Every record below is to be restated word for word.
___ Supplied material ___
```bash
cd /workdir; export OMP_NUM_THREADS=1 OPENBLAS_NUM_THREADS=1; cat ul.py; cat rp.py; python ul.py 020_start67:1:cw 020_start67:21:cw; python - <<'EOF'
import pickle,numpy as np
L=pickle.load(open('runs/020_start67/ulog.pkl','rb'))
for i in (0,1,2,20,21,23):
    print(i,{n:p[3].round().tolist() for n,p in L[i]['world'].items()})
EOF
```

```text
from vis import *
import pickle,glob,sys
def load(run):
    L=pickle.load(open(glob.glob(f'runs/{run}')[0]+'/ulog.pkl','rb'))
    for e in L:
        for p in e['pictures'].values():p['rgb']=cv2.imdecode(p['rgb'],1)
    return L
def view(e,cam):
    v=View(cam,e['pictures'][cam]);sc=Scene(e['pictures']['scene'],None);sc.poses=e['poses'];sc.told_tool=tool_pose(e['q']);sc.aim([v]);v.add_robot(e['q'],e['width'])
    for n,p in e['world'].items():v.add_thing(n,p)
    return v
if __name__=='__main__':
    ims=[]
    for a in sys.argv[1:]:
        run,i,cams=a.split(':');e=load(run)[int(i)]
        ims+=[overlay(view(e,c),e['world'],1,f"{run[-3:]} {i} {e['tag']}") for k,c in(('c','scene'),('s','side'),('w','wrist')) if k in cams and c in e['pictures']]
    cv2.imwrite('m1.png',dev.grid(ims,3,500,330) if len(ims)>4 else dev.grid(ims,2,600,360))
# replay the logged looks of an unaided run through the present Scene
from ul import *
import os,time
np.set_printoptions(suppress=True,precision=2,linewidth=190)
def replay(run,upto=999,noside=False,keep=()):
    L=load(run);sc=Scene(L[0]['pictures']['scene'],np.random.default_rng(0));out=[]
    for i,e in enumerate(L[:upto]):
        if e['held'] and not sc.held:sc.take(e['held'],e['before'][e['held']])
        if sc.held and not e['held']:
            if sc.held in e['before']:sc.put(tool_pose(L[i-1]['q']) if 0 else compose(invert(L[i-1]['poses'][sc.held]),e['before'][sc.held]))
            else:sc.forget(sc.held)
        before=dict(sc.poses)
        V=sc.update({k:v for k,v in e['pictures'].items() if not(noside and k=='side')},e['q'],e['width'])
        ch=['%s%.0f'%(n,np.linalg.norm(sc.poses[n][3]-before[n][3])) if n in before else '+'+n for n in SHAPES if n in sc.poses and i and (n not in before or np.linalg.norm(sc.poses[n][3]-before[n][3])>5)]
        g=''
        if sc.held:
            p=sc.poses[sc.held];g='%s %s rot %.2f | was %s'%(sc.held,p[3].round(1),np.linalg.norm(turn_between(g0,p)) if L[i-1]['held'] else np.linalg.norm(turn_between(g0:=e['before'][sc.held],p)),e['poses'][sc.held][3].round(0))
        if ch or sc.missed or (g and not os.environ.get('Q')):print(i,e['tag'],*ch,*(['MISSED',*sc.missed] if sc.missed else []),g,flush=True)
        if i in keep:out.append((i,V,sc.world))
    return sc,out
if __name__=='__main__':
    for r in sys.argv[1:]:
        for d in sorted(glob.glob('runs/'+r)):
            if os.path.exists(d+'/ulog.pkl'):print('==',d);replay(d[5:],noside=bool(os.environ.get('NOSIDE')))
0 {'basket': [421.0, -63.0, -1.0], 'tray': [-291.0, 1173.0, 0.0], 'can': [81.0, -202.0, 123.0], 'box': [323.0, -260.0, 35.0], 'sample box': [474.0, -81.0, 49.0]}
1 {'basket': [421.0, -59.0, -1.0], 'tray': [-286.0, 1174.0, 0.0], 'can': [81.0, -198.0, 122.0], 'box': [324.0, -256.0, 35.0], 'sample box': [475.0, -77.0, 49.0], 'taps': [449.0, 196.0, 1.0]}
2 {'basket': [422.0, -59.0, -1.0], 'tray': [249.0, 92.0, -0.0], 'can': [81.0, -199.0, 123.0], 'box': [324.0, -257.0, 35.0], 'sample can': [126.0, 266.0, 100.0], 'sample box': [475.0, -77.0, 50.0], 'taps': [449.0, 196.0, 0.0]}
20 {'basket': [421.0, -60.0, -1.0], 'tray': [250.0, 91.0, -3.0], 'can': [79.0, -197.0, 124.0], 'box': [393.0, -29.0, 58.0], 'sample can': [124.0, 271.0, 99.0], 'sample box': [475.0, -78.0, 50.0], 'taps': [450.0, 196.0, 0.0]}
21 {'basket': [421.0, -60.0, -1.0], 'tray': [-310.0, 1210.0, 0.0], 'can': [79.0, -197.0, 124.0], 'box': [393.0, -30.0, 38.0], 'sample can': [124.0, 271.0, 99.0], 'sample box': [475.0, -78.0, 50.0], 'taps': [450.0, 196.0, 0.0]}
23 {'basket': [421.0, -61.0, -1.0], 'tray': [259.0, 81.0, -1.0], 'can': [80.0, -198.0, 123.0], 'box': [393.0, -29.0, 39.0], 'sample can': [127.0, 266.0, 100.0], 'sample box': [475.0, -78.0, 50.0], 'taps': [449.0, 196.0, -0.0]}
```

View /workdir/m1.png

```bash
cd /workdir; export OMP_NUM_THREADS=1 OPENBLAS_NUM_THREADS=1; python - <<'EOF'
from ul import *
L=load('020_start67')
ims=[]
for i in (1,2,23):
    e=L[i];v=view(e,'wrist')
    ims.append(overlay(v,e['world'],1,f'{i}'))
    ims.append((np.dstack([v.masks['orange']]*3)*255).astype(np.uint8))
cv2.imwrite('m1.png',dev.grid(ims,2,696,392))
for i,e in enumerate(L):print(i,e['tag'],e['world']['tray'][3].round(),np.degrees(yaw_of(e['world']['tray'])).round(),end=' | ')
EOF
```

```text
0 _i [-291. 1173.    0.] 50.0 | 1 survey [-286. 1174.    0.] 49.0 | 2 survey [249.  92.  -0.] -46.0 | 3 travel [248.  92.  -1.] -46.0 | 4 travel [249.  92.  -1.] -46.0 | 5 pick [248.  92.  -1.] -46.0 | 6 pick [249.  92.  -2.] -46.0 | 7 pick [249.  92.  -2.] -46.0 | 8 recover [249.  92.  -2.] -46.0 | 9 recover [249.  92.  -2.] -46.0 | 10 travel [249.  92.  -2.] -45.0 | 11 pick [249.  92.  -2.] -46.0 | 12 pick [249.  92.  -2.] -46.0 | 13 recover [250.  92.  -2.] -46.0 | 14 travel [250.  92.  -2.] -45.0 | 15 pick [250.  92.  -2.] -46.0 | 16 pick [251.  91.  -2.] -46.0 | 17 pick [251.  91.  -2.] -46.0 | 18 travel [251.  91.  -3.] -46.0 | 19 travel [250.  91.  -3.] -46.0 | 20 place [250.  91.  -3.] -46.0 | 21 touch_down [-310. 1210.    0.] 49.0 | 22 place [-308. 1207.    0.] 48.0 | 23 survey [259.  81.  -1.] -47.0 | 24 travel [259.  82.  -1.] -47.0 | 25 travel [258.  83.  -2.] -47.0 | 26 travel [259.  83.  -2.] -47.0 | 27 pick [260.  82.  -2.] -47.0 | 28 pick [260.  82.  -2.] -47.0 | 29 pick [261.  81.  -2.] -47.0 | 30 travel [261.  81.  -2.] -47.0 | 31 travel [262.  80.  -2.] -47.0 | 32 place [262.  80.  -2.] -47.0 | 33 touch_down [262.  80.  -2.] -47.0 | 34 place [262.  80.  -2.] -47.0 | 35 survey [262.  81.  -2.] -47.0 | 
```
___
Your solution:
```bash
cd /workdir; export OMP_NUM_THREADS=1 OPENBLAS_NUM_THREADS=1; cat ul.py; cat rp.py; python ul.py 020_start67:1:cw 020_start67:21:cw; python - <<'EOF'
import pickle,numpy as np
L=pickle.load(open('runs/020_start67/ulog.pkl','rb'))
for i in (0,1,2,20,21,23):
    print(i,{n:p[3].round().tolist() for n,p in L[i]['world'].items()})
EOF
```

```text
from vis import *
import pickle,glob,sys
def load(run):
    L=pickle.load(open(glob.glob(f'runs/{run}')[0]+'/ulog.pkl','rb'))
    for e in L:
        for p in e['pictures'].values():p['rgb']=cv2.imdecode(p['rgb'],1)
    return L
def view(e,cam):
    v=View(cam,e['pictures'][cam]);sc=Scene(e['pictures']['scene'],None);sc.poses=e['poses'];sc.told_tool=tool_pose(e['q']);sc.aim([v]);v.add_robot(e['q'],e['width'])
    for n,p in e['world'].items():v.add_thing(n,p)
    return v
if __name__=='__main__':
    ims=[]
    for a in sys.argv[1:]:
        run,i,cams=a.split(':');e=load(run)[int(i)]
        ims+=[overlay(view(e,c),e['world'],1,f"{run[-3:]} {i} {e['tag']}") for k,c in(('c','scene'),('s','side'),('w','wrist')) if k in cams and c in e['pictures']]
    cv2.imwrite('m1.png',dev.grid(ims,3,500,330) if len(ims)>4 else dev.grid(ims,2,600,360))
# replay the logged looks of an unaided run through the present Scene
from ul import *
import os,time
np.set_printoptions(suppress=True,precision=2,linewidth=190)
def replay(run,upto=999,noside=False,keep=()):
    L=load(run);sc=Scene(L[0]['pictures']['scene'],np.random.default_rng(0));out=[]
    for i,e in enumerate(L[:upto]):
        if e['held'] and not sc.held:sc.take(e['held'],e['before'][e['held']])
        if sc.held and not e['held']:
            if sc.held in e['before']:sc.put(tool_pose(L[i-1]['q']) if 0 else compose(invert(L[i-1]['poses'][sc.held]),e['before'][sc.held]))
            else:sc.forget(sc.held)
        before=dict(sc.poses)
        V=sc.update({k:v for k,v in e['pictures'].items() if not(noside and k=='side')},e['q'],e['width'])
        ch=['%s%.0f'%(n,np.linalg.norm(sc.poses[n][3]-before[n][3])) if n in before else '+'+n for n in SHAPES if n in sc.poses and i and (n not in before or np.linalg.norm(sc.poses[n][3]-before[n][3])>5)]
        g=''
        if sc.held:
            p=sc.poses[sc.held];g='%s %s rot %.2f | was %s'%(sc.held,p[3].round(1),np.linalg.norm(turn_between(g0,p)) if L[i-1]['held'] else np.linalg.norm(turn_between(g0:=e['before'][sc.held],p)),e['poses'][sc.held][3].round(0))
        if ch or sc.missed or (g and not os.environ.get('Q')):print(i,e['tag'],*ch,*(['MISSED',*sc.missed] if sc.missed else []),g,flush=True)
        if i in keep:out.append((i,V,sc.world))
    return sc,out
if __name__=='__main__':
    for r in sys.argv[1:]:
        for d in sorted(glob.glob('runs/'+r)):
            if os.path.exists(d+'/ulog.pkl'):print('==',d);replay(d[5:],noside=bool(os.environ.get('NOSIDE')))
0 {'basket': [421.0, -63.0, -1.0], 'tray': [-291.0, 1173.0, 0.0], 'can': [81.0, -202.0, 123.0], 'box': [323.0, -260.0, 35.0], 'sample box': [474.0, -81.0, 49.0]}
1 {'basket': [421.0, -59.0, -1.0], 'tray': [-286.0, 1174.0, 0.0], 'can': [81.0, -198.0, 122.0], 'box': [324.0, -256.0, 35.0], 'sample box': [475.0, -77.0, 49.0], 'taps': [449.0, 196.0, 1.0]}
2 {'basket': [422.0, -59.0, -1.0], 'tray': [249.0, 92.0, -0.0], 'can': [81.0, -199.0, 123.0], 'box': [324.0, -257.0, 35.0], 'sample can': [126.0, 266.0, 100.0], 'sample box': [475.0, -77.0, 50.0], 'taps': [449.0, 196.0, 0.0]}
20 {'basket': [421.0, -60.0, -1.0], 'tray': [250.0, 91.0, -3.0], 'can': [79.0, -197.0, 124.0], 'box': [393.0, -29.0, 58.0], 'sample can': [124.0, 271.0, 99.0], 'sample box': [475.0, -78.0, 50.0], 'taps': [450.0, 196.0, 0.0]}
21 {'basket': [421.0, -60.0, -1.0], 'tray': [-310.0, 1210.0, 0.0], 'can': [79.0, -197.0, 124.0], 'box': [393.0, -30.0, 38.0], 'sample can': [124.0, 271.0, 99.0], 'sample box': [475.0, -78.0, 50.0], 'taps': [450.0, 196.0, 0.0]}
23 {'basket': [421.0, -61.0, -1.0], 'tray': [259.0, 81.0, -1.0], 'can': [80.0, -198.0, 123.0], 'box': [393.0, -29.0, 39.0], 'sample can': [127.0, 266.0, 100.0], 'sample box': [475.0, -78.0, 50.0], 'taps': [449.0, 196.0, -0.0]}
```

View /workdir/m1.png

```bash
cd /workdir; export OMP_NUM_THREADS=1 OPENBLAS_NUM_THREADS=1; python - <<'EOF'
from ul import *
L=load('020_start67')
ims=[]
for i in (1,2,23):
    e=L[i];v=view(e,'wrist')
    ims.append(overlay(v,e['world'],1,f'{i}'))
    ims.append((np.dstack([v.masks['orange']]*3)*255).astype(np.uint8))
cv2.imwrite('m1.png',dev.grid(ims,2,696,392))
for i,e in enumerate(L):print(i,e['tag'],e['world']['tray'][3].round(),np.degrees(yaw_of(e['world']['tray'])).round(),end=' | ')
EOF
```

```text
0 _i [-291. 1173.    0.] 50.0 | 1 survey [-286. 1174.    0.] 49.0 | 2 survey [249.  92.  -0.] -46.0 | 3 travel [248.  92.  -1.] -46.0 | 4 travel [249.  92.  -1.] -46.0 | 5 pick [248.  92.  -1.] -46.0 | 6 pick [249.  92.  -2.] -46.0 | 7 pick [249.  92.  -2.] -46.0 | 8 recover [249.  92.  -2.] -46.0 | 9 recover [249.  92.  -2.] -46.0 | 10 travel [249.  92.  -2.] -45.0 | 11 pick [249.  92.  -2.] -46.0 | 12 pick [249.  92.  -2.] -46.0 | 13 recover [250.  92.  -2.] -46.0 | 14 travel [250.  92.  -2.] -45.0 | 15 pick [250.  92.  -2.] -46.0 | 16 pick [251.  91.  -2.] -46.0 | 17 pick [251.  91.  -2.] -46.0 | 18 travel [251.  91.  -3.] -46.0 | 19 travel [250.  91.  -3.] -46.0 | 20 place [250.  91.  -3.] -46.0 | 21 touch_down [-310. 1210.    0.] 49.0 | 22 place [-308. 1207.    0.] 48.0 | 23 survey [259.  81.  -1.] -47.0 | 24 travel [259.  82.  -1.] -47.0 | 25 travel [258.  83.  -2.] -47.0 | 26 travel [259.  83.  -2.] -47.0 | 27 pick [260.  82.  -2.] -47.0 | 28 pick [260.  82.  -2.] -47.0 | 29 pick [261.  81.  -2.] -47.0 | 30 travel [261.  81.  -2.] -47.0 | 31 travel [262.  80.  -2.] -47.0 | 32 place [262.  80.  -2.] -47.0 | 33 touch_down [262.  80.  -2.] -47.0 | 34 place [262.  80.  -2.] -47.0 | 35 survey [262.  81.  -2.] -47.0 | 
```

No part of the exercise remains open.